Time to set this virtual pen down and let the next generation take over. It's your turn to play with words. Maybe you can transcribe a better mousetrap. Let me be an example to you. Best not be sitting inside the trap when you write it. Unlike the fairy tales, you can't hide a shortcut in here; eventually, you'll starve from lack of words, your vocabulary becoming a stale, dry joke with no meaningful, thirst-quenching punchline.

And one more thing - I was wrong. Life is a sentence. Have fun with the dangling modifiers. Fill your life with ellipses...say,uh, um, whatever, you know, that is, short stops and starts, ahem, that give you time to think, too (even parenthetical phrases can give you pause, separated by commas, if you will, and stretch out the exciting moments), leaving misssspellings and incomplete thoughts for all to. Whatever the judgment that put you in the sentence, do what you can before you reach the ending punctuation like "." or "?"! Yes, feel free to end your life on a question mark as long as you remember you won't be around to find out the answer.
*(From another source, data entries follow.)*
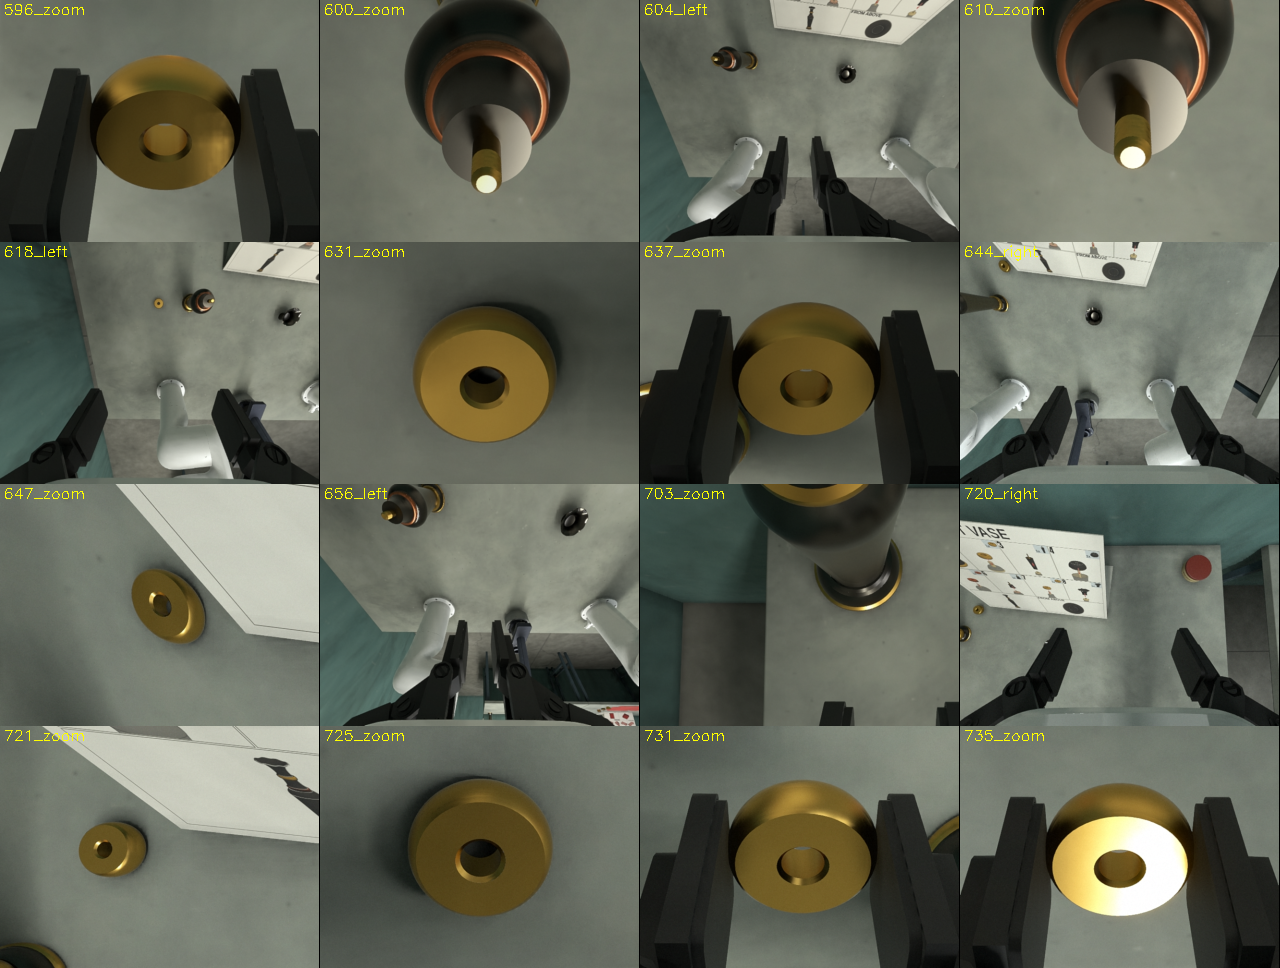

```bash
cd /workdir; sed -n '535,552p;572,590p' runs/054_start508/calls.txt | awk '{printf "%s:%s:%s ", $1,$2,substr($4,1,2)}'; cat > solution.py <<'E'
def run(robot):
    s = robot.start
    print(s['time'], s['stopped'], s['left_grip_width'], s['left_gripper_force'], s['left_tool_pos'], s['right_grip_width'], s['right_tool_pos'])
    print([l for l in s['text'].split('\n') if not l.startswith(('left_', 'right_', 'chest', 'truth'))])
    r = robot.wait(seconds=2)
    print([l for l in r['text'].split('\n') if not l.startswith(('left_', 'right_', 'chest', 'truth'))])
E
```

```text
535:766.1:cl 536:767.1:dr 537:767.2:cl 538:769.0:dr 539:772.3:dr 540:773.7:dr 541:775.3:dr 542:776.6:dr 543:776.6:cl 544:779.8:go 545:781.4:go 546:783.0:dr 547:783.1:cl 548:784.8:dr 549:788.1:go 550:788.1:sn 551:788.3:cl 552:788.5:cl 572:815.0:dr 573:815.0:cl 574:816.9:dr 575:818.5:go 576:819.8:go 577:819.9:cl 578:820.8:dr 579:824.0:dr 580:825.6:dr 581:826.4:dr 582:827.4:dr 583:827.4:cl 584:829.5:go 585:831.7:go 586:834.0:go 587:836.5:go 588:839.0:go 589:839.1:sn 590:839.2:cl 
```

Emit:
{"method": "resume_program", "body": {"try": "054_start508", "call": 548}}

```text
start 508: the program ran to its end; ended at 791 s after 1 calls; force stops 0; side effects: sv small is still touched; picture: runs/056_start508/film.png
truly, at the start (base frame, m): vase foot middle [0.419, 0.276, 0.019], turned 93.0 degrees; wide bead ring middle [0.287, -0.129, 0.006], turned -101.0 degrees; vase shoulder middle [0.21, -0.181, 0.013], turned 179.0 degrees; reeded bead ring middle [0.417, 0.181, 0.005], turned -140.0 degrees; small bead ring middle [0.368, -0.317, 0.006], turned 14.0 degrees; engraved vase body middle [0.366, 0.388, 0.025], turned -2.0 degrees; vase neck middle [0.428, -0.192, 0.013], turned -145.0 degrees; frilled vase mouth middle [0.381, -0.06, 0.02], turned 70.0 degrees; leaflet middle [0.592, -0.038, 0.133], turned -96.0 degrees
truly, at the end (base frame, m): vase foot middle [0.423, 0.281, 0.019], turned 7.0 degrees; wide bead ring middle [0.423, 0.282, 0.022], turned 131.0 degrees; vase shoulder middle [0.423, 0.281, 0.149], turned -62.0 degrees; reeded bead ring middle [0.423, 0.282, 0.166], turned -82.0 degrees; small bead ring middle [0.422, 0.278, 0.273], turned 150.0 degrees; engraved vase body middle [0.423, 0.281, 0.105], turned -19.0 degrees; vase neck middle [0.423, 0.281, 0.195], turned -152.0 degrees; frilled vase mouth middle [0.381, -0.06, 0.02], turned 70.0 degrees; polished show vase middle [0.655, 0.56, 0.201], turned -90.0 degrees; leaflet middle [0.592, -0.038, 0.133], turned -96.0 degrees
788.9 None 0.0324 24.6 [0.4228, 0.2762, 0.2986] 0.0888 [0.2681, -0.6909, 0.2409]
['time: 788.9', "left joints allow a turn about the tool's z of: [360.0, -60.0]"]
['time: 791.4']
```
Better yet, go out with a "!" - don't slip out of this world unannounced.

= = =

*The Official Social Protest Songs

I. Familial Norms

Wasted, wornout baby, way to go,
You messed up the morning you cried;
The doctor announced your death,
Said you could've done worse.

Honey, in the morning when I leave,
Kiss the baby, tell her she's loved;
We only have 1.5 more to go,
A station wagon and a dog.

Chorus I:
Corporation Mama, teach me the stocks,
Businessman Daddy, when will the interest rates rise?
We're on a collision course toward nothing,
Tax shelters, IRAs, we know the solution
Beating out evolution's path.

II. On Equal Terms

TV antennae sprouting atop consistent shingle madness,
Smoking charcoal eats leftover curtain stains;
Tailored tomorrows, discount store no-credit everyday bargains,
Paid in forgotten ambitious selection,
Hold out green angels, golden apples, some god's heaven,
Earthy images of monkeys raping Mother Nature's plan.

Chorus II:
Network communication,
The Master equals Media Man,
Presidential, precedental,
Sunday evening, July eighty-four.

Repeat Chorus I
Repeat Chorus II

[Published in Gallery 1985, a Walters State Community College publication, spring 1985]



Striving For Efficiency

Undocumented love songs do appeal
To unrelenting robots at the job,
The automatic working people's deal
About their heavy hearts' (in stillness) throb.
You people! See your wasted VCRs!
Take comfort with the loved ones from the rain,
Wave pennants at the ballgame, and our cars
Shall eat the track. Replace oldtimer's train
With progress' routes, invented by the Old
Guard, so the New will build starcruiser ships --
The labored, never-ending future, cold
Beyond imagination -- mindless trips.
The words we say, the plans we've made in haste,
Perspective bears their worthiness or waste.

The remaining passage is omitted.